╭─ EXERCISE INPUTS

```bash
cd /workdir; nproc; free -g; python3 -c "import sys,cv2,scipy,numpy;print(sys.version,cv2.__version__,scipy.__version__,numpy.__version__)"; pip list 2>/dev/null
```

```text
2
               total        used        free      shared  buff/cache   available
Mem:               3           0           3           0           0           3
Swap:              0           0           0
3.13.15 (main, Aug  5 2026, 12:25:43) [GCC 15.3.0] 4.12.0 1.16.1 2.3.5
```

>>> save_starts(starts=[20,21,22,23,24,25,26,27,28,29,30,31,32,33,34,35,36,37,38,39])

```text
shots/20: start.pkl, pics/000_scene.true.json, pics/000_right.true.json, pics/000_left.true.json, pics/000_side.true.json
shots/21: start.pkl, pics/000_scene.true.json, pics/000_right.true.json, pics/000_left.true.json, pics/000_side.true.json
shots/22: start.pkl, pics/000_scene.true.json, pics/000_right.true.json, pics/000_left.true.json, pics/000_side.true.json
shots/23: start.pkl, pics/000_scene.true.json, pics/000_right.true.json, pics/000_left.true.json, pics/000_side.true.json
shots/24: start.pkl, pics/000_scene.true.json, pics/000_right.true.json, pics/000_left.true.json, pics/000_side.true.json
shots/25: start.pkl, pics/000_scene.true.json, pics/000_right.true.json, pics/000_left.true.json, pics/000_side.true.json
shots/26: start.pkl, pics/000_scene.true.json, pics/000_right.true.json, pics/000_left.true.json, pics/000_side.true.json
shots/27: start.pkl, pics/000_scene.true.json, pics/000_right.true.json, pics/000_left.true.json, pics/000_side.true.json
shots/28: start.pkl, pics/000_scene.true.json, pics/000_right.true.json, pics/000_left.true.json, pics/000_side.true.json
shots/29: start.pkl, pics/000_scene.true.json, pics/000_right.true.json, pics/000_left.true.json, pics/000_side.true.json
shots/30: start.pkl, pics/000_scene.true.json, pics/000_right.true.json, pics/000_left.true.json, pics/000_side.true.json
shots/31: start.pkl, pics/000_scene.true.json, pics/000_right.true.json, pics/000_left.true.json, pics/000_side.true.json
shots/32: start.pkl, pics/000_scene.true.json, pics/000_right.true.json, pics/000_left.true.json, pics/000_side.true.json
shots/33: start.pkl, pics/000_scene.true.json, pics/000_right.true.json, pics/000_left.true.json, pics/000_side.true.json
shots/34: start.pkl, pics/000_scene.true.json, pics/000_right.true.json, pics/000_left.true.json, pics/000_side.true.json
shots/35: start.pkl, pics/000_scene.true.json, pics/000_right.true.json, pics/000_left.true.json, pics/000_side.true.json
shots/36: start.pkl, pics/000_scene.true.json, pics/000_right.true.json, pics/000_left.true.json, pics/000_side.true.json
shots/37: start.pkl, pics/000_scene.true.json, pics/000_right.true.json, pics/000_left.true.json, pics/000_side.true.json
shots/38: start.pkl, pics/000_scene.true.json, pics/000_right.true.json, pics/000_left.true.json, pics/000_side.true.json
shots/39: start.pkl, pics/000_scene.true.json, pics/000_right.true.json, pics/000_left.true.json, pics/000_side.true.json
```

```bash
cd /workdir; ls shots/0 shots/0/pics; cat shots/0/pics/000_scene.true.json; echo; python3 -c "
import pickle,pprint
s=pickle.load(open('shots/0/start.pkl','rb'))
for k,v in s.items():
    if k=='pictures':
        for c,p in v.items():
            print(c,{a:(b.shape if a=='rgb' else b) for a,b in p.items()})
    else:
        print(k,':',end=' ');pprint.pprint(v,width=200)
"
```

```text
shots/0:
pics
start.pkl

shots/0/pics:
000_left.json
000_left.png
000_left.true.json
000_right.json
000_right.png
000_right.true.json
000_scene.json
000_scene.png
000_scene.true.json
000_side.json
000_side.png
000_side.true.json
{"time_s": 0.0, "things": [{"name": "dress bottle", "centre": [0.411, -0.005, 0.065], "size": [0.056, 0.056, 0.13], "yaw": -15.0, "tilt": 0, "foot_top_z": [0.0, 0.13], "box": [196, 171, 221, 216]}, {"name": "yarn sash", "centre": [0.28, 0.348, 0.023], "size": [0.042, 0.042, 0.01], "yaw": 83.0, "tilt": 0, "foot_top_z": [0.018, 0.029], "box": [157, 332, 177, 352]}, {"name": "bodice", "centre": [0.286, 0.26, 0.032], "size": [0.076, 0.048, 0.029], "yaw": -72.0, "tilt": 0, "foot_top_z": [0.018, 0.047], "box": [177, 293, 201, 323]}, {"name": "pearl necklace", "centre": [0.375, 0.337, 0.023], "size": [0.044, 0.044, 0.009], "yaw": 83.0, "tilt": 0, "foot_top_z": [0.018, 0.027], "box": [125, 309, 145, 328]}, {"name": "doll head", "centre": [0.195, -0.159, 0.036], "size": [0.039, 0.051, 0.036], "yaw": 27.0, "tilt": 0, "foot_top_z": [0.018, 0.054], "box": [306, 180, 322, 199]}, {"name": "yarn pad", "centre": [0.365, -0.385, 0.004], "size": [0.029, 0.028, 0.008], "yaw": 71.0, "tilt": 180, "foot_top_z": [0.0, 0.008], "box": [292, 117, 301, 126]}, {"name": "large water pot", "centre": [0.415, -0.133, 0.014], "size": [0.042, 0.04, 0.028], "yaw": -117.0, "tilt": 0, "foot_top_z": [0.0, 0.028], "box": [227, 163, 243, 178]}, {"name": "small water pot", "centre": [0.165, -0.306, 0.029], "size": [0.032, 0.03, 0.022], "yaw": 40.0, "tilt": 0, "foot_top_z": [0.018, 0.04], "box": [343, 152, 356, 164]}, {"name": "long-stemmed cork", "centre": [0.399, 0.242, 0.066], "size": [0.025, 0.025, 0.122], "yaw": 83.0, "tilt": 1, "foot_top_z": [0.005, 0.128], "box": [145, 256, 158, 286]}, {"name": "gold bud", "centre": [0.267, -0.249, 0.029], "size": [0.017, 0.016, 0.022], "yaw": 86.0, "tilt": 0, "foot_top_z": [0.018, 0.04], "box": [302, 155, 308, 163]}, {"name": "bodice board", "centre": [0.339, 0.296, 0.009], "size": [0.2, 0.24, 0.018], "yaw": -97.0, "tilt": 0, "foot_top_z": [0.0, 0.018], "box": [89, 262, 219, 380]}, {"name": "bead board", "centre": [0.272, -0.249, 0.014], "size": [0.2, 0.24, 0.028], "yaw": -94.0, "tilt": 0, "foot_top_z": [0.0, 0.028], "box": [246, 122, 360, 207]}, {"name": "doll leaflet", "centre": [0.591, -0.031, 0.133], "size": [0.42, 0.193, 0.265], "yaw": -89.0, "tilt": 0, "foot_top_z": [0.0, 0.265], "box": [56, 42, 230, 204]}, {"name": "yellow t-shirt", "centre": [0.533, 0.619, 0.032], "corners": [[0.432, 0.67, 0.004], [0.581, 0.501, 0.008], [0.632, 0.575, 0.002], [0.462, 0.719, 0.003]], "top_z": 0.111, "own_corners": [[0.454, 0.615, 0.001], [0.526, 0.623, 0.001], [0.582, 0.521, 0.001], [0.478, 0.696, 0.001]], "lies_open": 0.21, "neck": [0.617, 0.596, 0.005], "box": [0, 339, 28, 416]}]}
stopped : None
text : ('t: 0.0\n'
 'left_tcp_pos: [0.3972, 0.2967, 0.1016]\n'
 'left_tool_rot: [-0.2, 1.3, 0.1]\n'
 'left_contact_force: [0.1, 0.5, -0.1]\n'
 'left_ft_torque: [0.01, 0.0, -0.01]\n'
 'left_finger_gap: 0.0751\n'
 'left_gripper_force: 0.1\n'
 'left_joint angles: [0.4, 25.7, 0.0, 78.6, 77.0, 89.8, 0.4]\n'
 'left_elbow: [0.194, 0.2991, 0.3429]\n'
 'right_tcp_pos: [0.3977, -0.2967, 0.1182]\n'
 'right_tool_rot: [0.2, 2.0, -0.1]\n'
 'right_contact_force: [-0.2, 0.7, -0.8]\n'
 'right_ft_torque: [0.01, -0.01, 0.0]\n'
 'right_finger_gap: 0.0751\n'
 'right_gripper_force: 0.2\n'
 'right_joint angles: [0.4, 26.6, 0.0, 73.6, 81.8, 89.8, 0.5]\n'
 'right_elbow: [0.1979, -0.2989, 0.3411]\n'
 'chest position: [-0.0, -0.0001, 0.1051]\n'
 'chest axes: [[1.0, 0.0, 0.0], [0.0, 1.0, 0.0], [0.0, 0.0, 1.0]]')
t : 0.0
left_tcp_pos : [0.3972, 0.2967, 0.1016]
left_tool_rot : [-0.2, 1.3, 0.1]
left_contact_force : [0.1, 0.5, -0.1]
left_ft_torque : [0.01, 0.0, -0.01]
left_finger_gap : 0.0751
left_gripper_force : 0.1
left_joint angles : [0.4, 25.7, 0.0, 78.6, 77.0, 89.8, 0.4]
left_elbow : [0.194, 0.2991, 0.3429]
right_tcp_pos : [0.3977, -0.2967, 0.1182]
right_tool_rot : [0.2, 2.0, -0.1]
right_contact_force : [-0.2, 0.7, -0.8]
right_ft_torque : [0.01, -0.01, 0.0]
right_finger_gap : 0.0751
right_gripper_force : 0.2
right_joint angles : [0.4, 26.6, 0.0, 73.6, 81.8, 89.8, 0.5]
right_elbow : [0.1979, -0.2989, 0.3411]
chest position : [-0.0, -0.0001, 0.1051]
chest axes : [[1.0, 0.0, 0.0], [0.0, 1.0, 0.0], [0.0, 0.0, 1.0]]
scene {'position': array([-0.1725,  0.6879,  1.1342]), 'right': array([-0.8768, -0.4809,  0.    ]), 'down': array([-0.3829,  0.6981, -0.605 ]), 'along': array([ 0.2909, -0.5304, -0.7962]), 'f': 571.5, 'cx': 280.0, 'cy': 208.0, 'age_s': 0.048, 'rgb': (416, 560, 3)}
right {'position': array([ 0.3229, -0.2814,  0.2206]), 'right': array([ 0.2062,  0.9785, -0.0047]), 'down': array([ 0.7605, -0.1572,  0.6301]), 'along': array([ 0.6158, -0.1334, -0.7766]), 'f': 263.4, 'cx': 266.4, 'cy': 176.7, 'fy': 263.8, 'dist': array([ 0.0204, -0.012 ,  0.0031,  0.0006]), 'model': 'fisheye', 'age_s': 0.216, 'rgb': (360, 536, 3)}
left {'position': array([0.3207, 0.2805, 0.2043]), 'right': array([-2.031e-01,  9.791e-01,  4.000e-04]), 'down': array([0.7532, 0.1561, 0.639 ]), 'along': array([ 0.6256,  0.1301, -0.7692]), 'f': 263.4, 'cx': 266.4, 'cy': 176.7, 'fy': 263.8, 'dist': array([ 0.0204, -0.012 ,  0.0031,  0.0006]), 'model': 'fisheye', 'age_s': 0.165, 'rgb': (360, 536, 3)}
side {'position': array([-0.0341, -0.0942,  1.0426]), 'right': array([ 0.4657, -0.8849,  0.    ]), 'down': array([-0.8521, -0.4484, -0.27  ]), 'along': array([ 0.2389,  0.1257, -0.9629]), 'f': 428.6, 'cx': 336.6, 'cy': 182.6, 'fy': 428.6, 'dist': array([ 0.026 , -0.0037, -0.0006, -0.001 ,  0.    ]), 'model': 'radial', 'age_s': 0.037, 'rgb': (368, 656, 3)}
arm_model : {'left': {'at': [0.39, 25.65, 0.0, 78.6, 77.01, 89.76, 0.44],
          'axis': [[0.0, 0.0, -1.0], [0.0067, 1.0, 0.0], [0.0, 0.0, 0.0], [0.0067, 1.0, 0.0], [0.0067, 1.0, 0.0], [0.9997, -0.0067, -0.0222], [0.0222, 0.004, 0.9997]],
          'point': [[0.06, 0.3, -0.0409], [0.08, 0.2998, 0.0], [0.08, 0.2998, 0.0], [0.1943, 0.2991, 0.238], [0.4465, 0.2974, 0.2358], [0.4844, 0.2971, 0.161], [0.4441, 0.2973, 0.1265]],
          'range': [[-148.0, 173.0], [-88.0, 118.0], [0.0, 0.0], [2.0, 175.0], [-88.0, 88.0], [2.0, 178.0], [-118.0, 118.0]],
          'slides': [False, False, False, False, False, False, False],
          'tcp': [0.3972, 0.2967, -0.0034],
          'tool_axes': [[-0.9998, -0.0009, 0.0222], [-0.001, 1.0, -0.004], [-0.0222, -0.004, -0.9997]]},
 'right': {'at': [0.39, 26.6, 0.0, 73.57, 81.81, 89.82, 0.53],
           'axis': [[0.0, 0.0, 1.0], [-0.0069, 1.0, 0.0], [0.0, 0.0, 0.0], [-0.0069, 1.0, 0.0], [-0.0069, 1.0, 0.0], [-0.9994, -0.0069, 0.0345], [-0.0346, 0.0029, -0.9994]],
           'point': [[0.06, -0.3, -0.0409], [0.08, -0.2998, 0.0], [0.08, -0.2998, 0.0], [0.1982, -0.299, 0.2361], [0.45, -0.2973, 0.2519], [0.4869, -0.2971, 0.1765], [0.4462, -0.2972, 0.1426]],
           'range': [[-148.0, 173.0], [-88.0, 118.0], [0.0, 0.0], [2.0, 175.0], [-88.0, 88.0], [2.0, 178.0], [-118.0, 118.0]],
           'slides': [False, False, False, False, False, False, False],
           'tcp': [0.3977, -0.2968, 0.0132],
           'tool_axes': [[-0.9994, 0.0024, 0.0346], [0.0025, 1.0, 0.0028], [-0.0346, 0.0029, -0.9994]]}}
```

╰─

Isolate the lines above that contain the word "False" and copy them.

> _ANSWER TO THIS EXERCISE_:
          'slides': [False, False, False, False, False, False, False],
           'slides': [False, False, False, False, False, False, False],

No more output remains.